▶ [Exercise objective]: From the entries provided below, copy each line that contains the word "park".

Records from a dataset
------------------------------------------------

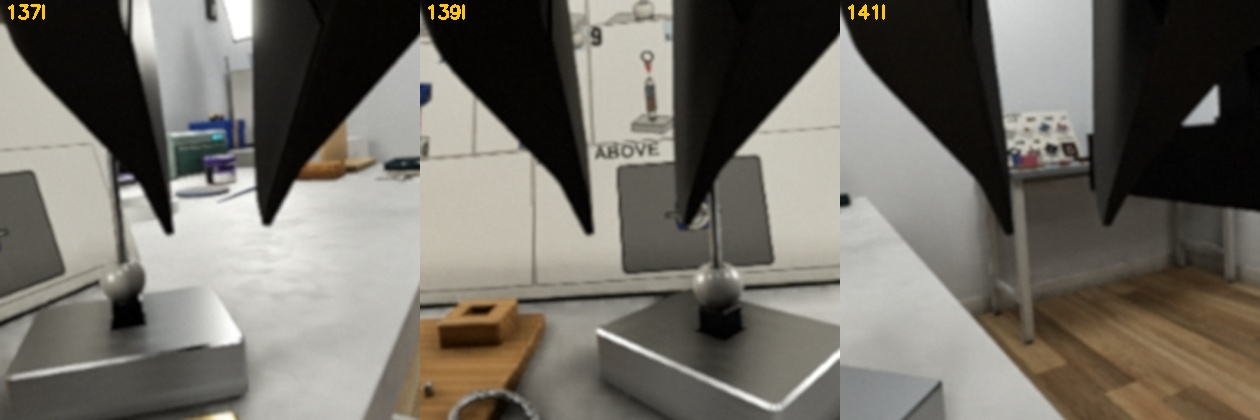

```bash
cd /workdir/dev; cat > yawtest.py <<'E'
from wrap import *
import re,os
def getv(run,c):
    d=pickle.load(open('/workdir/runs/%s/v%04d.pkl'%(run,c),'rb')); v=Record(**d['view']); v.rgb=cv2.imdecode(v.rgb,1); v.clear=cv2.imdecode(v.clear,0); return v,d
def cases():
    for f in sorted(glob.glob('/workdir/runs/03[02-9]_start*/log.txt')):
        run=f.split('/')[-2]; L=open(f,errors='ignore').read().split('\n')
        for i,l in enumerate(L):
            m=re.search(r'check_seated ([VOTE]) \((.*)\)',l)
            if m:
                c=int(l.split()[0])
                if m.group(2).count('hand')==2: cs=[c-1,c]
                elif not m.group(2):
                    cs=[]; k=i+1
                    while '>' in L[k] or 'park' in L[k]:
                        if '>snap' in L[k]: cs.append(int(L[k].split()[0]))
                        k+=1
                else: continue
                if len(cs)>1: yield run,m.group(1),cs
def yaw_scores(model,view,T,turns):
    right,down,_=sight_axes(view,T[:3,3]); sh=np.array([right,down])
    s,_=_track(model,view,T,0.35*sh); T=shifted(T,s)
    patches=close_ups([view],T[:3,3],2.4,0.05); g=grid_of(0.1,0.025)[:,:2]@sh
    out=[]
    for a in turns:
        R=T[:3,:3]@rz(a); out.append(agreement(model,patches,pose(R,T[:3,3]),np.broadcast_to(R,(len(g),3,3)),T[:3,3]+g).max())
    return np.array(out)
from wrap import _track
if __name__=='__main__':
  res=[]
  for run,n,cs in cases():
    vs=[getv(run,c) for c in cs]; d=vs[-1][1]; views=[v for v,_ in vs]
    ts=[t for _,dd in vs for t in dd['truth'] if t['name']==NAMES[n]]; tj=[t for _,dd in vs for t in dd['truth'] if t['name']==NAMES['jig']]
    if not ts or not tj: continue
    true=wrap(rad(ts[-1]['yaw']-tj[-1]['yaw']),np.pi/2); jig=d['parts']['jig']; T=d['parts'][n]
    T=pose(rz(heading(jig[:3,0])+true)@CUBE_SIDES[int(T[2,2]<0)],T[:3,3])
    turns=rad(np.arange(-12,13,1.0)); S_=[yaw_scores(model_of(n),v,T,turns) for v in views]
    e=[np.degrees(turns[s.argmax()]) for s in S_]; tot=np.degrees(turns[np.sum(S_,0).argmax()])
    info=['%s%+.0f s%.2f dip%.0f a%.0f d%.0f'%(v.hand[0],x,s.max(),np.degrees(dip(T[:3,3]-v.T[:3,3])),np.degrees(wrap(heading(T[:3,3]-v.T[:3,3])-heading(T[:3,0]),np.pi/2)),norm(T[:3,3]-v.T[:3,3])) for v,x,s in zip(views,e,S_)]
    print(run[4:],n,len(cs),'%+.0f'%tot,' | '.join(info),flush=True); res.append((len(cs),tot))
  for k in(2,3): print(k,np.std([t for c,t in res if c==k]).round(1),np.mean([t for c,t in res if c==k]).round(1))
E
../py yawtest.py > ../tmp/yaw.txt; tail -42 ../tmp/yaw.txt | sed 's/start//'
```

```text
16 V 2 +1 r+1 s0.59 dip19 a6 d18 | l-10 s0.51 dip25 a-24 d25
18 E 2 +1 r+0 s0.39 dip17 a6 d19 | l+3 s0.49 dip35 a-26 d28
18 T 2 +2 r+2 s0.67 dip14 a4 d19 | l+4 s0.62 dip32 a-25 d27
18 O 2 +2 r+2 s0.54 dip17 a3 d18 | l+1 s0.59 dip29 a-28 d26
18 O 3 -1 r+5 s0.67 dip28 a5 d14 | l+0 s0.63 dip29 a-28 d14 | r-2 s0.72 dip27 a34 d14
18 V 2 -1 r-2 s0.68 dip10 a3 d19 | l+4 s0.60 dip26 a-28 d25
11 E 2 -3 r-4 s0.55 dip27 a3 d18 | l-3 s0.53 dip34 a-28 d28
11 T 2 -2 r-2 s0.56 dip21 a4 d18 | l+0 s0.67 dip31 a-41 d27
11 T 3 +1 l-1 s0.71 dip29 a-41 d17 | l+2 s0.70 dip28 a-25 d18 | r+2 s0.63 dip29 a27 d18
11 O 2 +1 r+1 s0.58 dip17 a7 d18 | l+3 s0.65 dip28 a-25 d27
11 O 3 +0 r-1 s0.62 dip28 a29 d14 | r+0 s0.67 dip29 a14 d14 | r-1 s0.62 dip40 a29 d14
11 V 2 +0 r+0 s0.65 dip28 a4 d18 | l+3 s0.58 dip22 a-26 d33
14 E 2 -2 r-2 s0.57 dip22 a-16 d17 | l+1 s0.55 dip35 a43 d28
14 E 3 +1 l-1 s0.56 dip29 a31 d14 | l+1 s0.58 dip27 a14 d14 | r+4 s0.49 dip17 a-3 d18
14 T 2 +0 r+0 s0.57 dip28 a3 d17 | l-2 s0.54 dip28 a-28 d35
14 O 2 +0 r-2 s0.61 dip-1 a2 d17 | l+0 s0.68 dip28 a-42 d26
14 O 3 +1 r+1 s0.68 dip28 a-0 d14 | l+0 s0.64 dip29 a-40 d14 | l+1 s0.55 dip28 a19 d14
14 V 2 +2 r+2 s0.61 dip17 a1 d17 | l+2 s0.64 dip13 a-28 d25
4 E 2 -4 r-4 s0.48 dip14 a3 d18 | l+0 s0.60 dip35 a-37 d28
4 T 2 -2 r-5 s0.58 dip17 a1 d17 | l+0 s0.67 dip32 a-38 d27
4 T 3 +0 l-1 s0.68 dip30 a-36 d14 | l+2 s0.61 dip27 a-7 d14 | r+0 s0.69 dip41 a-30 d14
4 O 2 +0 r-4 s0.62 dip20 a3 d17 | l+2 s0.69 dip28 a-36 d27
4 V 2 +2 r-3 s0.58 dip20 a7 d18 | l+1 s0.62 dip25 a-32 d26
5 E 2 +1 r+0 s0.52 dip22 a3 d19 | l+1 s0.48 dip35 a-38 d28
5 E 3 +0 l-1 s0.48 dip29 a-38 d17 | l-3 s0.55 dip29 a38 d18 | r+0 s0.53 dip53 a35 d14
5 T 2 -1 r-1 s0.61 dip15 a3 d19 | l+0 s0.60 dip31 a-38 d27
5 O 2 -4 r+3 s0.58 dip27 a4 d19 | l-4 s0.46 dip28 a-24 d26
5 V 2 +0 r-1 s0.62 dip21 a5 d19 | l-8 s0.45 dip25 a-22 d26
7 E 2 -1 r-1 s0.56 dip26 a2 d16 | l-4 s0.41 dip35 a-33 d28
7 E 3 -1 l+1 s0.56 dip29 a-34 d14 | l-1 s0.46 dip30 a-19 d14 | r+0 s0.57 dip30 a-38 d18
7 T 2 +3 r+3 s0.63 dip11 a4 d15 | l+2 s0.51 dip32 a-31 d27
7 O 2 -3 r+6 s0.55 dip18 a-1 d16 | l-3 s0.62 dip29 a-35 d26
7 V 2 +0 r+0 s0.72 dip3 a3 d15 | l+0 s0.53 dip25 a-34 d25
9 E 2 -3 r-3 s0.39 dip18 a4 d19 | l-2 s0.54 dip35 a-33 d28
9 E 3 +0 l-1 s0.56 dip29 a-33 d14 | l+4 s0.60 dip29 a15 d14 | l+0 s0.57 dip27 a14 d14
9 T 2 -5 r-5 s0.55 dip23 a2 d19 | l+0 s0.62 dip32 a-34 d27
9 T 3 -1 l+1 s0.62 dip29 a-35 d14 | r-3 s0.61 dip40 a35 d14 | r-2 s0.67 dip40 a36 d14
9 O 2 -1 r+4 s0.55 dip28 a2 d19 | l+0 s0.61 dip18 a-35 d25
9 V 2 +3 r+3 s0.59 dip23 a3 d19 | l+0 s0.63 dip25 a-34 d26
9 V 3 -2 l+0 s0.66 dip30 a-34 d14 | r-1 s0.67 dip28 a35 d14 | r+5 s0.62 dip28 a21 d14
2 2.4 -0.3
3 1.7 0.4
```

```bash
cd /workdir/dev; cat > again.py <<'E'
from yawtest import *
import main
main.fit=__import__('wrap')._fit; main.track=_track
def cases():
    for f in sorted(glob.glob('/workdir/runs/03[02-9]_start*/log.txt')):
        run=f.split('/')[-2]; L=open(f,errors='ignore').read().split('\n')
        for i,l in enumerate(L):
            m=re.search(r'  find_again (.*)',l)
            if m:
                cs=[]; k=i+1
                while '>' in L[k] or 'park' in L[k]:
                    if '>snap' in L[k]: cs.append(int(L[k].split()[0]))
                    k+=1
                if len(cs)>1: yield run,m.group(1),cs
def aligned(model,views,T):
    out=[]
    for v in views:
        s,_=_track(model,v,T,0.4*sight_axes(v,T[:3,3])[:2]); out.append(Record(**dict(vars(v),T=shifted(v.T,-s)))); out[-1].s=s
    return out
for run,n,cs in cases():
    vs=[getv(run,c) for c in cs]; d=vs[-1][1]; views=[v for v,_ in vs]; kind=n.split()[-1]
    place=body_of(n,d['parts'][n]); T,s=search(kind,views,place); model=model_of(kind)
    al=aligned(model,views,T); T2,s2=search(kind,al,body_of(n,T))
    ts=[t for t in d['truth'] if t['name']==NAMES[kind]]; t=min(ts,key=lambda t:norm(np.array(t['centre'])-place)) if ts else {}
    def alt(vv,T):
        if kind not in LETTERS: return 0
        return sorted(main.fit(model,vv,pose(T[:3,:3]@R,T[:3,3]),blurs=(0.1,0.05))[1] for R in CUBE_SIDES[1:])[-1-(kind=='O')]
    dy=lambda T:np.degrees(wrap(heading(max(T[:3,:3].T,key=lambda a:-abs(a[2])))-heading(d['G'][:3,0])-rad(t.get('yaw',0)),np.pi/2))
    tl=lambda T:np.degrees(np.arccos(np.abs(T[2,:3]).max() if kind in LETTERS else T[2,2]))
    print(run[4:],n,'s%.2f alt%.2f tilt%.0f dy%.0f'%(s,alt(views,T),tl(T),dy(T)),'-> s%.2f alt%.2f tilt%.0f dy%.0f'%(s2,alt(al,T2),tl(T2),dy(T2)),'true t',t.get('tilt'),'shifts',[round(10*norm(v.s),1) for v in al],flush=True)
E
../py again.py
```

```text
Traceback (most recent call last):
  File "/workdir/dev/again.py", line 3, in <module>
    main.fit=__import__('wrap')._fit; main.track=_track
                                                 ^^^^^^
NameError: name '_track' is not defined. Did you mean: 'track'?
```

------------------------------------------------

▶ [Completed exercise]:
                    while '>' in L[k] or 'park' in L[k]:
                while '>' in L[k] or 'park' in L[k]:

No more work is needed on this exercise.